Seriously, McFlock why dont you want to look at the reality? In NZ we currently have youth unemployment off the scale relative to general unemployment. It is very well correlated with the abolition of youth rates. Do you want to run the risk of exposing ever more people to unemployment in the pursuit of a minimum wage.
I would love to live in a country where everyone got a decent life. My opinion is the best way to achieve that is via education, and the second best way is via a universal basic income.
BULLSHIT swan
Go your way and you’ll have NZers working for $10/hr. But that’s still FOUR TIMES higher than Indian and Chinese workers.
So we’ll still have skyrocketing unemployment and poor export performance because most NZ businesses refuse to pour money into capital equipment and technology.
Note the NZ dairy industry. Millions of dollars of new plant and equipment going in every year, millions of dollars in research, well paid, unionised staff in every fucking factory.
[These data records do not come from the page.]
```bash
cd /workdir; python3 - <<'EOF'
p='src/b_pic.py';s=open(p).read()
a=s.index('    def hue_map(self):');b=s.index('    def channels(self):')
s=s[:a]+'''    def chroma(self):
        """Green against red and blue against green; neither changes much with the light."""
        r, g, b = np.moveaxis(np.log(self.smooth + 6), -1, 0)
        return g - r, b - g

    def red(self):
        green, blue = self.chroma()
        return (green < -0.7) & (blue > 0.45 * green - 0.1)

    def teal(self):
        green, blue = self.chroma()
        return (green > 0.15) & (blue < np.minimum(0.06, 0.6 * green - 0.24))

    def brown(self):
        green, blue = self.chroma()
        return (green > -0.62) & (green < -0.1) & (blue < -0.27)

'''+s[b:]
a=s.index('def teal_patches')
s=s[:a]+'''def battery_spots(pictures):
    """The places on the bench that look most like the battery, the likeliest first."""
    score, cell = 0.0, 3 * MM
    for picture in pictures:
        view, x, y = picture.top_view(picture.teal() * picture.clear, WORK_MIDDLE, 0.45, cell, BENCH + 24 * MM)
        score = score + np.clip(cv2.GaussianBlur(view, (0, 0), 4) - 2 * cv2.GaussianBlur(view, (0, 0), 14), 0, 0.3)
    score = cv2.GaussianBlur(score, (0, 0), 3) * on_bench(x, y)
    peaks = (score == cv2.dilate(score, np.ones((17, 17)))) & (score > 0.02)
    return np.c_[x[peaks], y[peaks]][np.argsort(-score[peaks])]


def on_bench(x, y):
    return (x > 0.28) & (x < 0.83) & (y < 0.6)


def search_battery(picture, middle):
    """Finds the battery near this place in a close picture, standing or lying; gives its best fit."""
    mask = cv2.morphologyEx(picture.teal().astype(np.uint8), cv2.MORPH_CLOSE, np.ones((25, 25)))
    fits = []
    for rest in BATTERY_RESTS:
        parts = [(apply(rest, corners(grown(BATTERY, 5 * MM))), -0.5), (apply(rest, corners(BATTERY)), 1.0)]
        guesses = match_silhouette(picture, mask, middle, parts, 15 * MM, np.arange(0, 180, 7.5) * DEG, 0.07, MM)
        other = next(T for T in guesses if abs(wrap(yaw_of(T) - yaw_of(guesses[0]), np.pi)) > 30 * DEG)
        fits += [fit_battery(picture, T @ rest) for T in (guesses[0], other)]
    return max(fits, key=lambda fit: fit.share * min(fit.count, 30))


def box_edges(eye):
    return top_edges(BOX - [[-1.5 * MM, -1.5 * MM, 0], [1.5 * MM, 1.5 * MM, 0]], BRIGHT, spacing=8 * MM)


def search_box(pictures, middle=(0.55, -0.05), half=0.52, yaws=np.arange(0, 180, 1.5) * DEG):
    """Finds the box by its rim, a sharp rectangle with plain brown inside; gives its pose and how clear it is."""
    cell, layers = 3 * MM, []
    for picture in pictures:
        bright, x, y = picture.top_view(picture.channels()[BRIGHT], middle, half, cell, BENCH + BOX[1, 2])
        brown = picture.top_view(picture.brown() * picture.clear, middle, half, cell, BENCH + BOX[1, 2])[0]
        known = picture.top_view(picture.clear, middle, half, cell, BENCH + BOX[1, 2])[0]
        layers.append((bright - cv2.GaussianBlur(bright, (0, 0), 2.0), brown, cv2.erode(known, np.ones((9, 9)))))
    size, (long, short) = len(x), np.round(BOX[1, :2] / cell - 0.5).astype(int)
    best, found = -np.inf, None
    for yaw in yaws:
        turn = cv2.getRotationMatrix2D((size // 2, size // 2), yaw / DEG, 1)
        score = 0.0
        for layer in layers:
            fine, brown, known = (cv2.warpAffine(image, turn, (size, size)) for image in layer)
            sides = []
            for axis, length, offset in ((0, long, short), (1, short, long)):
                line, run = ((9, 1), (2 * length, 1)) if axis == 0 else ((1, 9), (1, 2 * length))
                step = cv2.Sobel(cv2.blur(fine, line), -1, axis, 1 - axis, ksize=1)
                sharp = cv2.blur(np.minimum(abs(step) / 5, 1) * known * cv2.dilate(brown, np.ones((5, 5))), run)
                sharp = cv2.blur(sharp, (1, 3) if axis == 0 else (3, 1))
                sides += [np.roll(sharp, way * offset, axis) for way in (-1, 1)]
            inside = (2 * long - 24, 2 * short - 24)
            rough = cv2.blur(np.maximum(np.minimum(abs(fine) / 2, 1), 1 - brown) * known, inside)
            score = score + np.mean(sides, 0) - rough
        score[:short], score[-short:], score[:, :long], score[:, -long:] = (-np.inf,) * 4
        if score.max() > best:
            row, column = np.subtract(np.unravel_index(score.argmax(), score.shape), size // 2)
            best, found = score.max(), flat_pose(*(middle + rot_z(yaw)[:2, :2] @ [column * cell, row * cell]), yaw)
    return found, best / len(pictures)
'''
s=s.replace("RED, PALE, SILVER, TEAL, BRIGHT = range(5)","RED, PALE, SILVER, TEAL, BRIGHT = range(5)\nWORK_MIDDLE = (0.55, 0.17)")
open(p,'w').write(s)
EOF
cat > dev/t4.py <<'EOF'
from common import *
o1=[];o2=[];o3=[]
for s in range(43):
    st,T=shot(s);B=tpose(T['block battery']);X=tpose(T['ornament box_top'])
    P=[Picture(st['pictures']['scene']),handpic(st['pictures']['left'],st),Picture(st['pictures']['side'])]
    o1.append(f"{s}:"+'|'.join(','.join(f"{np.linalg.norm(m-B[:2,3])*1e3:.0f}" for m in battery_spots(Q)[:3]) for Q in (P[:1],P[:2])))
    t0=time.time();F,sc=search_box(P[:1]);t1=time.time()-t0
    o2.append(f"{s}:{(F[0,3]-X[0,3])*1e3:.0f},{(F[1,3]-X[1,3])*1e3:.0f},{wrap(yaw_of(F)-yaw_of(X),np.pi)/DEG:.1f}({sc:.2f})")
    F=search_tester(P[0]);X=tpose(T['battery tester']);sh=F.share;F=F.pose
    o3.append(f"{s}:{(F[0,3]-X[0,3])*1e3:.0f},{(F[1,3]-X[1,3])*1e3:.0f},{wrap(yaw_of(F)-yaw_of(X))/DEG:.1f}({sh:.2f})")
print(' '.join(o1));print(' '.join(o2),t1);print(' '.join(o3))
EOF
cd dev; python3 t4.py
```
Maybe you could learn a thing or two about what already works in NZ instead of trying to pawn off your fellow citizens at discount rates?
Sigh.
Abolition or introduction?
Eric Crampton was here a while back spouting the same bollocks. Google it. I think there was a treasury report or somesuch that basically assumed that youth unemployment would remain in a constant level, or increase at the same ratio, past the introduction of youth rates. Which assumed that the GFC would affect everyone equally – skilled unemployed and unskilled with no work record.
What’s the youth minimum wage compared to adult MW now, and what’s the youth unemployment rate compared to adult? Take your time…
Colonial Viper, you do realise that on the whole we have far higher productivity than China and India right? And this IS reflected in wages?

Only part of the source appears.